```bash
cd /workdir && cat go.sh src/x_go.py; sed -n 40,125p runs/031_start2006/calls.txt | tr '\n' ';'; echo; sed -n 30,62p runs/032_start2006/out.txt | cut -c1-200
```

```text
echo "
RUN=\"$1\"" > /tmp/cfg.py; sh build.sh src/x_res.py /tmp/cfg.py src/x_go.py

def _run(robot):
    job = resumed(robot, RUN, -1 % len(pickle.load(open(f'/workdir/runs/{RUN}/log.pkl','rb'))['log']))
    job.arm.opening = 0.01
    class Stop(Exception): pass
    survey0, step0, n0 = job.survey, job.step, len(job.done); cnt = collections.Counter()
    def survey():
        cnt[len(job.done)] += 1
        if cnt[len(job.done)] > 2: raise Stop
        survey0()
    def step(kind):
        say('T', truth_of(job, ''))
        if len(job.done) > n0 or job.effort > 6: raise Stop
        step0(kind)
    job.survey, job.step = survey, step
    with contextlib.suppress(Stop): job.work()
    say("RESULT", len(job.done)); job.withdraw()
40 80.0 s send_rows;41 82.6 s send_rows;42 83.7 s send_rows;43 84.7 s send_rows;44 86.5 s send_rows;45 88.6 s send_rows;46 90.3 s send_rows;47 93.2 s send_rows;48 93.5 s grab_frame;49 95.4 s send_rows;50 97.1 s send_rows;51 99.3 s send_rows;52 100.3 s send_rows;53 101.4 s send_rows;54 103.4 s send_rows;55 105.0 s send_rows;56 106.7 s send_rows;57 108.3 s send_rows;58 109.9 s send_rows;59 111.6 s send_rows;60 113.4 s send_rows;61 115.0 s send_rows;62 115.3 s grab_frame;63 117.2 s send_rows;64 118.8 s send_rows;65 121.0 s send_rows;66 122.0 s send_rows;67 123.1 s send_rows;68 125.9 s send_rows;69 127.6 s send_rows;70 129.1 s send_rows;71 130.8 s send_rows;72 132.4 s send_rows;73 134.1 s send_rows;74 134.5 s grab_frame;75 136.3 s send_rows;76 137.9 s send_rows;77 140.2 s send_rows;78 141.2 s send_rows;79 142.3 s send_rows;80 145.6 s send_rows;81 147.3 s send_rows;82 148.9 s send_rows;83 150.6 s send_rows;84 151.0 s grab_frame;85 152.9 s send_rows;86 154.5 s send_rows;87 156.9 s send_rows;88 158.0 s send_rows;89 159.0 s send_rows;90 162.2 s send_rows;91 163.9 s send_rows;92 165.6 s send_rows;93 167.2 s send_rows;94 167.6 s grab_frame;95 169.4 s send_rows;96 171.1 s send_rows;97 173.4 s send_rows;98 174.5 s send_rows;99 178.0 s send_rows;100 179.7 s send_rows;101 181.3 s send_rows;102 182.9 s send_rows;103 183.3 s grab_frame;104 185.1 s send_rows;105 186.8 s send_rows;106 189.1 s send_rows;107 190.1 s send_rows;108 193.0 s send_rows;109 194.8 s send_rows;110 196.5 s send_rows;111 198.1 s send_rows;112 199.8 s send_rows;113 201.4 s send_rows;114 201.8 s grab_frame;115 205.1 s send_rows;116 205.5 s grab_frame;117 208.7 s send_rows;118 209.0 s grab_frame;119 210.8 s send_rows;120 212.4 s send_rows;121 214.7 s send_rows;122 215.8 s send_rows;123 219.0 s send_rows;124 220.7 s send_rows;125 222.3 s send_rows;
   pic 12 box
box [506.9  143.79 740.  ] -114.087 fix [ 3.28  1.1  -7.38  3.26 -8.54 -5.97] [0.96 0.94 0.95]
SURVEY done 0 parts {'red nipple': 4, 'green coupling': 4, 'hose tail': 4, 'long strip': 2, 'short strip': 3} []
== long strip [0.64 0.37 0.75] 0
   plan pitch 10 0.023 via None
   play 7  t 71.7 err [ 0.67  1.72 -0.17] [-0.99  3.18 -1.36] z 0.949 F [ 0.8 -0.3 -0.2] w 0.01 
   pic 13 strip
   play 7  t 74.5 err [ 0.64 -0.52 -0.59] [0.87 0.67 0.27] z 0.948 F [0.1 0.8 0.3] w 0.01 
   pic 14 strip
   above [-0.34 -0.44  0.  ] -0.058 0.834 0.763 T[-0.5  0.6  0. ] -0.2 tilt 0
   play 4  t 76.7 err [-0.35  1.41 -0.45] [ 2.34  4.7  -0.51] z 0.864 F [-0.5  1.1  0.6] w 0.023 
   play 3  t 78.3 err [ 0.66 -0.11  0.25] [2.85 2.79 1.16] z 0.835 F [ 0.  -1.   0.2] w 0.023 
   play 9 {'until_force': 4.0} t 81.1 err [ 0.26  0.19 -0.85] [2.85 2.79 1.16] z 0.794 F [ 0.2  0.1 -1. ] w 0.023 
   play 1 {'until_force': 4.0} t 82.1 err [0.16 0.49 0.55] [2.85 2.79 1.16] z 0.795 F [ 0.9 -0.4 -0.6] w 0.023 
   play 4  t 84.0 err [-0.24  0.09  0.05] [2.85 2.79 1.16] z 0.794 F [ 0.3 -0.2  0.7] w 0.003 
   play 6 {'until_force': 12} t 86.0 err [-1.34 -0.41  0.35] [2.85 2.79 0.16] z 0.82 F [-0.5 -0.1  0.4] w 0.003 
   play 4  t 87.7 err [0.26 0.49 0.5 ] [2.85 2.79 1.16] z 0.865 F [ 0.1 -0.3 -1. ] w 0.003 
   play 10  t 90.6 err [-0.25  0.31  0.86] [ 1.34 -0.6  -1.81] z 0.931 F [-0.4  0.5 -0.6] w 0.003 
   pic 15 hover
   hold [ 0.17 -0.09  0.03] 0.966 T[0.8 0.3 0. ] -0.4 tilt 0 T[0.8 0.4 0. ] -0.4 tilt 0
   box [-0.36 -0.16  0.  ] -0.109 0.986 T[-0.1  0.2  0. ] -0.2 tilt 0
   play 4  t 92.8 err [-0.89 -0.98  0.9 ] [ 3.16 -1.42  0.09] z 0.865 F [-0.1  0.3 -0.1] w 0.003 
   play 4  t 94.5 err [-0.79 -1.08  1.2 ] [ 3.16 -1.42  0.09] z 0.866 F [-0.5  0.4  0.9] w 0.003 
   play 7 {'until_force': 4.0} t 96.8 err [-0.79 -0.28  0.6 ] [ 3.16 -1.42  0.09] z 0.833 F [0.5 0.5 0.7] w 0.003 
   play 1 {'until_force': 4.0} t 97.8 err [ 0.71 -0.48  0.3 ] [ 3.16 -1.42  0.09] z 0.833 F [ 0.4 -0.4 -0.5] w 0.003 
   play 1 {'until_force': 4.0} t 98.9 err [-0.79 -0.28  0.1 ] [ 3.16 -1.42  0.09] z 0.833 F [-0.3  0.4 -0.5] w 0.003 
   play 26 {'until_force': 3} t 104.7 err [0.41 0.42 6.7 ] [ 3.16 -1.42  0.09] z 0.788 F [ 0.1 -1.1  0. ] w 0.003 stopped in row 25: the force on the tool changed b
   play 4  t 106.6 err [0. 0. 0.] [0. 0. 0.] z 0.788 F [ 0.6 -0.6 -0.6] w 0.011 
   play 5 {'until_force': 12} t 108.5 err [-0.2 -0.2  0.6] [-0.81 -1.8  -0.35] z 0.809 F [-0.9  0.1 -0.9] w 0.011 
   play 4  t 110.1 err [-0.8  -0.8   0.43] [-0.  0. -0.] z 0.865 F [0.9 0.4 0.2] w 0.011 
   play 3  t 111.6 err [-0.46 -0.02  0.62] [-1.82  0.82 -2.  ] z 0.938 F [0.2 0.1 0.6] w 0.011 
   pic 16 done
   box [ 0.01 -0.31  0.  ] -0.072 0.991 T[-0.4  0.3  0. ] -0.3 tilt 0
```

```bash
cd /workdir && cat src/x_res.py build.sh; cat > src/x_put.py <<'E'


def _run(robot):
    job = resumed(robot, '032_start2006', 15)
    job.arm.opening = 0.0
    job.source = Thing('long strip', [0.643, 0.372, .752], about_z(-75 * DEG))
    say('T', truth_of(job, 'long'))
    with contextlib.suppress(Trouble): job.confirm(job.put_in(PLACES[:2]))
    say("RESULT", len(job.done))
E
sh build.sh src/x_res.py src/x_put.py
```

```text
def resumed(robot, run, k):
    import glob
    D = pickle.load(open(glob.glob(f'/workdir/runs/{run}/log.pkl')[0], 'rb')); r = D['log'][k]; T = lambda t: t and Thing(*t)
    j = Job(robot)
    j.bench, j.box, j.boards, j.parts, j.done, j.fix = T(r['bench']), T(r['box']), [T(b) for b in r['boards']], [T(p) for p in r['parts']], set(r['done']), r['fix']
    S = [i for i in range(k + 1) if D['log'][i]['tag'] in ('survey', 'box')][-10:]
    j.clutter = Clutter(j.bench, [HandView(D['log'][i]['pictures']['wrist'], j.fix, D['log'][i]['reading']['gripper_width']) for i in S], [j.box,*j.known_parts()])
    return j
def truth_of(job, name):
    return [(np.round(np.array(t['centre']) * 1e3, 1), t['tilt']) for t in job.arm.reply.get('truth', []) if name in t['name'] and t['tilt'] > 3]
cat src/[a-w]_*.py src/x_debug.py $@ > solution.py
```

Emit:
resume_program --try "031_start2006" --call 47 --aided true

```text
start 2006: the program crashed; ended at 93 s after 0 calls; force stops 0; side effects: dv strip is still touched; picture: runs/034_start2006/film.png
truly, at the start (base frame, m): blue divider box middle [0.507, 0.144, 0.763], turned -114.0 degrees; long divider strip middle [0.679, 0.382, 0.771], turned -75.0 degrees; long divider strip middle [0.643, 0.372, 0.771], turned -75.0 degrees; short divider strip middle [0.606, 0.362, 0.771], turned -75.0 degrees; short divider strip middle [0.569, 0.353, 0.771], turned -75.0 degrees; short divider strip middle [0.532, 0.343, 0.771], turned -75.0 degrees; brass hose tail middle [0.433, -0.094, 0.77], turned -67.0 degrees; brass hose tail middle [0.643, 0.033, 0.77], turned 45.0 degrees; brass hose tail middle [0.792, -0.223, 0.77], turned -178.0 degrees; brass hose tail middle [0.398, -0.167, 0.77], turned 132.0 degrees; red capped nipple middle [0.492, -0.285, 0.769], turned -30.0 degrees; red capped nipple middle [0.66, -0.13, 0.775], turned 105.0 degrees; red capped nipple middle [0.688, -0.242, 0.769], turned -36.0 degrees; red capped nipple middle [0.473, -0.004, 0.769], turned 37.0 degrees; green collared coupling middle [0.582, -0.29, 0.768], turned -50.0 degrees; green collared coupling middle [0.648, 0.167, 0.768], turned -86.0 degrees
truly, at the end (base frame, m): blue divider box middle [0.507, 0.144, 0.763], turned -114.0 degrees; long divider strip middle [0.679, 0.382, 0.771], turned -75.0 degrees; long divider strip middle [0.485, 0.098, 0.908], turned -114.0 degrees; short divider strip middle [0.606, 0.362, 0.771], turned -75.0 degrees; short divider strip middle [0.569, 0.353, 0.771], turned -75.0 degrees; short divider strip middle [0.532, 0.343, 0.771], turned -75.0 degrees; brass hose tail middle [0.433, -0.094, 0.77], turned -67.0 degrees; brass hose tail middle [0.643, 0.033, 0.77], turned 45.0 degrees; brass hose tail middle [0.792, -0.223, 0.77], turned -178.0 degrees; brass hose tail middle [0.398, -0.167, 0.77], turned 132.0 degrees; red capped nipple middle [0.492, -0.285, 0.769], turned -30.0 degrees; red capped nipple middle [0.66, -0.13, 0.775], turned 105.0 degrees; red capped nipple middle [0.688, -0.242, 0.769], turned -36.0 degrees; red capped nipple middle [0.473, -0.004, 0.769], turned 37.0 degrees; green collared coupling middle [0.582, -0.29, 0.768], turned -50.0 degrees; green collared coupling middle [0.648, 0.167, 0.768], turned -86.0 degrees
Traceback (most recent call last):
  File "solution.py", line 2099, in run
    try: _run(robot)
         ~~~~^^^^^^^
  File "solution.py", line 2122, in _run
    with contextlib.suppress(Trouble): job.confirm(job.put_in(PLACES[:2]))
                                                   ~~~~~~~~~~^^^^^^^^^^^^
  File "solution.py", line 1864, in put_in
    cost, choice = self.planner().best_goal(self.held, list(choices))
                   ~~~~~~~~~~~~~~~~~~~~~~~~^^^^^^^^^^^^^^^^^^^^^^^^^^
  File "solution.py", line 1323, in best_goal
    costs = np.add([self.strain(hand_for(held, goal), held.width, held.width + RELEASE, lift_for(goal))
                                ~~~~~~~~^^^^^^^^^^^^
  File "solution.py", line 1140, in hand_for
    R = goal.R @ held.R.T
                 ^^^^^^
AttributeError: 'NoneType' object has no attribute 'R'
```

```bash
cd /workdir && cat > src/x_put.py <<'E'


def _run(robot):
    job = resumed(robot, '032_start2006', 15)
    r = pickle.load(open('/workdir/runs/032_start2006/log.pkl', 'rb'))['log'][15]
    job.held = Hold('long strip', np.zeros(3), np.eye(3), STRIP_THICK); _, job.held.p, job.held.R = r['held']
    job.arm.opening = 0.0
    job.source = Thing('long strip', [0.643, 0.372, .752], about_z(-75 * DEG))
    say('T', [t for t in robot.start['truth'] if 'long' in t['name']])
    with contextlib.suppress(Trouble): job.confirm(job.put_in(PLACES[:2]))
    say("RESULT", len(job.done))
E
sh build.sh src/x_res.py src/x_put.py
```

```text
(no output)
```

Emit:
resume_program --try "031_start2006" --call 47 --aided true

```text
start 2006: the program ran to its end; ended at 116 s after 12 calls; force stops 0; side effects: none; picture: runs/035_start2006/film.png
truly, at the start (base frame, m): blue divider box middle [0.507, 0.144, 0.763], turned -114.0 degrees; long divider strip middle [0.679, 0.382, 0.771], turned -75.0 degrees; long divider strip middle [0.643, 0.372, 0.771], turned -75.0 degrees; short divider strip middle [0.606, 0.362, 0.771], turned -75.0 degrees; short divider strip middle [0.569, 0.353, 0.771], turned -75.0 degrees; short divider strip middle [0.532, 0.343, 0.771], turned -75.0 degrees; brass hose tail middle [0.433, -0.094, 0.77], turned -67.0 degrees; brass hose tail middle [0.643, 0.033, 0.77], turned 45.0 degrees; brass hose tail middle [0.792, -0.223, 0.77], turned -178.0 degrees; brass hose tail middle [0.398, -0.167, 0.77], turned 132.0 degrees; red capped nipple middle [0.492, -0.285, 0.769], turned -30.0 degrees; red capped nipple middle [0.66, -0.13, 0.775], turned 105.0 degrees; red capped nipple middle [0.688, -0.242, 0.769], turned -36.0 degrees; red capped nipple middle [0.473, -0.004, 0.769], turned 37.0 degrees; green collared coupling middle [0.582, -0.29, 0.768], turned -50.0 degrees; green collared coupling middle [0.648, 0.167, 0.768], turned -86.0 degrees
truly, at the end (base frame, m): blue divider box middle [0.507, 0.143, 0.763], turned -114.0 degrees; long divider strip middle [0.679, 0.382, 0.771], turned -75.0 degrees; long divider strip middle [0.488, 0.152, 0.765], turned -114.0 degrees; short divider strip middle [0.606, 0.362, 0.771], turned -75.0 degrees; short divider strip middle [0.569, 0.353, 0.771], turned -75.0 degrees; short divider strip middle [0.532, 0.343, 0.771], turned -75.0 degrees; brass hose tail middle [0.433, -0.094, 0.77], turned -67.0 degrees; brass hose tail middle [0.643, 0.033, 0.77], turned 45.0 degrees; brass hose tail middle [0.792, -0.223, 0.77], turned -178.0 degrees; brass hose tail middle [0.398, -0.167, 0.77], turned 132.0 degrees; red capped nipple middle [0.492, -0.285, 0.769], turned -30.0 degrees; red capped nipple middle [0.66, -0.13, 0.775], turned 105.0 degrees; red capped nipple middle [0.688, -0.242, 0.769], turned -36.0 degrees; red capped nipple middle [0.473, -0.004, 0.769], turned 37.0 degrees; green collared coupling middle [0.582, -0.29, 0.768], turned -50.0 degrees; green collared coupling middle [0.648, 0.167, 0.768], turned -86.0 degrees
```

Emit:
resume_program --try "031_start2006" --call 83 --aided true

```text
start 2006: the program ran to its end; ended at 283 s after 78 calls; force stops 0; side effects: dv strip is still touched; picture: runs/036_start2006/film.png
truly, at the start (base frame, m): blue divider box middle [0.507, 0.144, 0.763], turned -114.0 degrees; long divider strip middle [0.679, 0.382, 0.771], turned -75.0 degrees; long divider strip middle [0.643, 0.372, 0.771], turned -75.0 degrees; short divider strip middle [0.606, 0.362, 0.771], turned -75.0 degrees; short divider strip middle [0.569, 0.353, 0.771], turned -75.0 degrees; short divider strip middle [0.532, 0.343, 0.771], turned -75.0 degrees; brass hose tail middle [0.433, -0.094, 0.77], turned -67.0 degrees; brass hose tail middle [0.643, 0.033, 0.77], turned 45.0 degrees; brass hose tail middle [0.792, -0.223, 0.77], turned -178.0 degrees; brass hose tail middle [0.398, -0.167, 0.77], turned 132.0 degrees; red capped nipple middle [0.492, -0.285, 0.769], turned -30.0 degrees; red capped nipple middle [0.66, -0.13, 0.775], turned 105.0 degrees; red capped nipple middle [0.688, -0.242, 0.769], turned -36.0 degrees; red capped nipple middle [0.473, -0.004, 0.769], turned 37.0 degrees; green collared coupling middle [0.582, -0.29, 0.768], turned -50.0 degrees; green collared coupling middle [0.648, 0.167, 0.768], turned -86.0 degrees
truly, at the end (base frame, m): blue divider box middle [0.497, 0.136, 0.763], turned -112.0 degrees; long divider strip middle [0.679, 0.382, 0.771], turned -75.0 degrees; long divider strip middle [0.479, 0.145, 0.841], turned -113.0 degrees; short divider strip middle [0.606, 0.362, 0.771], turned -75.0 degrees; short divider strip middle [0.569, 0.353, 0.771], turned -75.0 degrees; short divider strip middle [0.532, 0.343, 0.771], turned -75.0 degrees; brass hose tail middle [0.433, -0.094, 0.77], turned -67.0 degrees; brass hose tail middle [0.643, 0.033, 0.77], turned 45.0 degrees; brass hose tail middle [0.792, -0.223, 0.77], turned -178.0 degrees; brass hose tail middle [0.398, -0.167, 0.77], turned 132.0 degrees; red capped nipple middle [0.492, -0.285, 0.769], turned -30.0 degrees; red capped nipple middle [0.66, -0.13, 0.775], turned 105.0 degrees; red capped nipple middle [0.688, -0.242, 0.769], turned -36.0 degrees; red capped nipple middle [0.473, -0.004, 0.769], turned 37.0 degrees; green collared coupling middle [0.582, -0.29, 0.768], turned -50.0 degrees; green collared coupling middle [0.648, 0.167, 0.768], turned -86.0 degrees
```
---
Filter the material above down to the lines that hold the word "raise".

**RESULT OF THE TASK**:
        if cnt[len(job.done)] > 2: raise Stop
        if len(job.done) > n0 or job.effort > 6: raise Stop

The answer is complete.